Whatever else I think about the idea that Carlyle "made better predictions than the abolitionists", I think I can object that the problem doesn't stop at the approving references to Carlyle. For instance, Yarvin's "favorite primary source on slavery" is Nehemiah Adams, which he quotes in the most cryptic way possible, leaving out the fact that the book --- particularly in the context he cites it in --- is essentially an attempt to paint slavery as a benevolent condition. Look at their clothes! Look at their happy faces! They don't seem downtrodden at all!

Maybe "approver of slavery" is a less apt description than "whatever slavery's equivalent of a holocaust denier is".

Your response to this could be informed by the knowledge that the Adams reference is one of many others I could have chosen to highlight.

Again, I could just be misreading all of this. Yarvin surely made that easy to do.

Ultimately, my argument throughout much of this thread is straightforward, so I'd like to restate it as we delve further into the weeds: Yarvin's writing isn't a case where people have worked hard to mine unsavory associations from ambiguously worded old blog posts. Yarvin is best known for his writing, and much of that writing appears frankly and straightforwardly odious.


I am familiar with the Nehemiah Adams reference.

Keep in mind that Moldbug's blog is trying to provide a corrective to our default view, and so Adam's account is his favorite, shock therapy, corrective book in a world where we are already marinated in the view that southern slavery was an unmitigated horror. In world where slave-holder ideology ran supreme, perhaps his favorite book might be something else.
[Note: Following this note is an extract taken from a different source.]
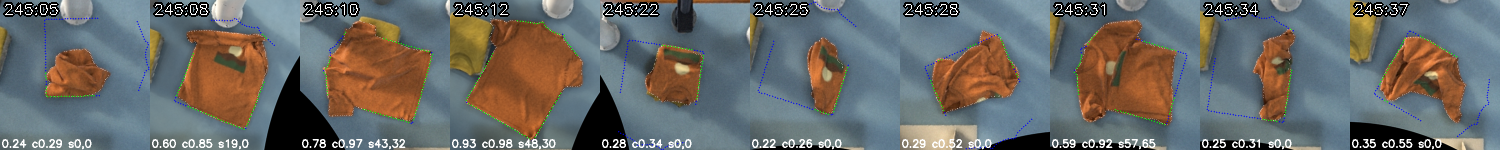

The key question is: do we have a more accurate view of slavery if we include Nehemiah Adams and Genovese and the Roving Editor in addition to the standard progressive accounts? Or do we have a more accurate view if we only read the standard progressive accounts? Is Nehemiah so credulous, so inaccurate, that we get negative information value from reading him? Do we trust his account at all? Or was he duped like Beatrice Webb visiting the Soviet Union?

My own sense is that reading Adams in addition to progressive sources gives us a more accurate view of slavery in its totality. I don't get the sense that he his Beatrice Webb, he wasn't being given a tour by official handlers. But I'm willing to be convinced otherwise. I honestly do want to have an accurate picture of history, whatever that may be.


I recoil from the idea that the view of southern slavery as unmitigated horror needs correction. Meanwhile, I don't have to defend every sentence in Nehemiah Adams, because the context in which Yarvin chose to cite him (approvingly, as one of his favorites) is as a rebuttal to the idea that slavery was harmful to blacks. If someone's being unfair to Adams in this situation, it's Yarvin.


I think, if anything, we tend to underestimate how southern slavery has continued to contribute to horrors that still continue well over a century after its abolition:

http://www.theatlantic.com/features/archive/2014/05/the-case...


Which puts us firmly in the (disputed) land of Cardinal Richelieu:

Qu'on me donne six lignes écrites de la main du plus honnête homme, j'y trouverai de quoi le faire pendre.

If you give me six lines written by the hand of the most honest of men, I will find something in them which will hang him.


Could you be a little more explicit about what you're trying to say? Because I'm prepared to get into more detail here, if you're contesting my interpretation.


If abolitionism and egalitarianism isn't political then I don't know what is. What would count as a "political belief" in your eyes?